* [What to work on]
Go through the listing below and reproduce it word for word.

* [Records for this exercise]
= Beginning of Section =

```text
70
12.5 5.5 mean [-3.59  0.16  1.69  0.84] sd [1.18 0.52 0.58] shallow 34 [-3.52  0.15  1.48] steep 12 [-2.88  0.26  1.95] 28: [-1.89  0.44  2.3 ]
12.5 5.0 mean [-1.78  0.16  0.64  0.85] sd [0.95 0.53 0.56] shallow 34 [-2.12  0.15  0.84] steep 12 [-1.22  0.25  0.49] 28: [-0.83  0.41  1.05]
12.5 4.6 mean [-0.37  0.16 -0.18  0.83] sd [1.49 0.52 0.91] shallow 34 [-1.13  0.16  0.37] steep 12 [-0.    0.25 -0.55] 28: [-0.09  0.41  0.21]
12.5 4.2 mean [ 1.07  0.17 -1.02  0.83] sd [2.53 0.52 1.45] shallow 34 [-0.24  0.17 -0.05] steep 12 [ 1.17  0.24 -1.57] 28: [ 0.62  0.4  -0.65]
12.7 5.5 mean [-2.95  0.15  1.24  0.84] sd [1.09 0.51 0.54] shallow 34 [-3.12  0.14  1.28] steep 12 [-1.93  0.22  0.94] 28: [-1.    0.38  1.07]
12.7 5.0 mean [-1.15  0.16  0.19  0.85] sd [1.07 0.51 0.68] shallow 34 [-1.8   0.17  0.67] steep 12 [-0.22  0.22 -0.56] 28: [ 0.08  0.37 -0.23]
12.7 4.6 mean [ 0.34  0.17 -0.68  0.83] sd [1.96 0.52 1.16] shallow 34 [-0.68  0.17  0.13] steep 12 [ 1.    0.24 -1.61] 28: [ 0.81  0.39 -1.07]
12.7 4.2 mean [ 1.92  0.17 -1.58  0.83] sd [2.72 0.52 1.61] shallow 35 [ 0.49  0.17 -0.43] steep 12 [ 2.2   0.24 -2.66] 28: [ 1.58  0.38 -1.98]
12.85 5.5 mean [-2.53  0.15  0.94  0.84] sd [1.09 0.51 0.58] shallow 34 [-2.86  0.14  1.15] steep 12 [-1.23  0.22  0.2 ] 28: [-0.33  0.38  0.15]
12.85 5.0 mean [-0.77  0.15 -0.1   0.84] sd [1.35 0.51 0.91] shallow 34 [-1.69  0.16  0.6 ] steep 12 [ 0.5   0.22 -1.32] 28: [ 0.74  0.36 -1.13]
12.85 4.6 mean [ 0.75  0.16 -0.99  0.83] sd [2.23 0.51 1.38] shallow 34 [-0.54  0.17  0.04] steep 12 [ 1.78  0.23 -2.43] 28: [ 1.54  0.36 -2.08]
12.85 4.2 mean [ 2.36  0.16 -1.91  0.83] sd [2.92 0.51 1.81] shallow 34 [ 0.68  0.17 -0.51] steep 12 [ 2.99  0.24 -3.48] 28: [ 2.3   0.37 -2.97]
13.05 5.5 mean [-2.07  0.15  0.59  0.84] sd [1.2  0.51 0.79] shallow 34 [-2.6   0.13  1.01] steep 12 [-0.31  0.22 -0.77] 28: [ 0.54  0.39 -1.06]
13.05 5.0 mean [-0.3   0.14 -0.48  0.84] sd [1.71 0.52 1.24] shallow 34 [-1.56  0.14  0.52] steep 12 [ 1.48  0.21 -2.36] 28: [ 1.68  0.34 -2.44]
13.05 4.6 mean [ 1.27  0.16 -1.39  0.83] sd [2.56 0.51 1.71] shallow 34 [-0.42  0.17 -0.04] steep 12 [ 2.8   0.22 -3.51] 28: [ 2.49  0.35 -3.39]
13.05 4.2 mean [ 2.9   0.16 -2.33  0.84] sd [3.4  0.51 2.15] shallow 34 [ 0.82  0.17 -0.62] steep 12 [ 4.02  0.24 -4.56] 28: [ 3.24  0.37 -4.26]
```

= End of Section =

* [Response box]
```text
70
12.5 5.5 mean [-3.59  0.16  1.69  0.84] sd [1.18 0.52 0.58] shallow 34 [-3.52  0.15  1.48] steep 12 [-2.88  0.26  1.95] 28: [-1.89  0.44  2.3 ]
12.5 5.0 mean [-1.78  0.16  0.64  0.85] sd [0.95 0.53 0.56] shallow 34 [-2.12  0.15  0.84] steep 12 [-1.22  0.25  0.49] 28: [-0.83  0.41  1.05]
12.5 4.6 mean [-0.37  0.16 -0.18  0.83] sd [1.49 0.52 0.91] shallow 34 [-1.13  0.16  0.37] steep 12 [-0.    0.25 -0.55] 28: [-0.09  0.41  0.21]
12.5 4.2 mean [ 1.07  0.17 -1.02  0.83] sd [2.53 0.52 1.45] shallow 34 [-0.24  0.17 -0.05] steep 12 [ 1.17  0.24 -1.57] 28: [ 0.62  0.4  -0.65]
12.7 5.5 mean [-2.95  0.15  1.24  0.84] sd [1.09 0.51 0.54] shallow 34 [-3.12  0.14  1.28] steep 12 [-1.93  0.22  0.94] 28: [-1.    0.38  1.07]
12.7 5.0 mean [-1.15  0.16  0.19  0.85] sd [1.07 0.51 0.68] shallow 34 [-1.8   0.17  0.67] steep 12 [-0.22  0.22 -0.56] 28: [ 0.08  0.37 -0.23]
12.7 4.6 mean [ 0.34  0.17 -0.68  0.83] sd [1.96 0.52 1.16] shallow 34 [-0.68  0.17  0.13] steep 12 [ 1.    0.24 -1.61] 28: [ 0.81  0.39 -1.07]
12.7 4.2 mean [ 1.92  0.17 -1.58  0.83] sd [2.72 0.52 1.61] shallow 35 [ 0.49  0.17 -0.43] steep 12 [ 2.2   0.24 -2.66] 28: [ 1.58  0.38 -1.98]
12.85 5.5 mean [-2.53  0.15  0.94  0.84] sd [1.09 0.51 0.58] shallow 34 [-2.86  0.14  1.15] steep 12 [-1.23  0.22  0.2 ] 28: [-0.33  0.38  0.15]
12.85 5.0 mean [-0.77  0.15 -0.1   0.84] sd [1.35 0.51 0.91] shallow 34 [-1.69  0.16  0.6 ] steep 12 [ 0.5   0.22 -1.32] 28: [ 0.74  0.36 -1.13]
12.85 4.6 mean [ 0.75  0.16 -0.99  0.83] sd [2.23 0.51 1.38] shallow 34 [-0.54  0.17  0.04] steep 12 [ 1.78  0.23 -2.43] 28: [ 1.54  0.36 -2.08]
12.85 4.2 mean [ 2.36  0.16 -1.91  0.83] sd [2.92 0.51 1.81] shallow 34 [ 0.68  0.17 -0.51] steep 12 [ 2.99  0.24 -3.48] 28: [ 2.3   0.37 -2.97]
13.05 5.5 mean [-2.07  0.15  0.59  0.84] sd [1.2  0.51 0.79] shallow 34 [-2.6   0.13  1.01] steep 12 [-0.31  0.22 -0.77] 28: [ 0.54  0.39 -1.06]
13.05 5.0 mean [-0.3   0.14 -0.48  0.84] sd [1.71 0.52 1.24] shallow 34 [-1.56  0.14  0.52] steep 12 [ 1.48  0.21 -2.36] 28: [ 1.68  0.34 -2.44]
13.05 4.6 mean [ 1.27  0.16 -1.39  0.83] sd [2.56 0.51 1.71] shallow 34 [-0.42  0.17 -0.04] steep 12 [ 2.8   0.22 -3.51] 28: [ 2.49  0.35 -3.39]
13.05 4.2 mean [ 2.9   0.16 -2.33  0.84] sd [3.4  0.51 2.15] shallow 34 [ 0.82  0.17 -0.62] steep 12 [ 4.02  0.24 -4.56] 28: [ 3.24  0.37 -4.26]
```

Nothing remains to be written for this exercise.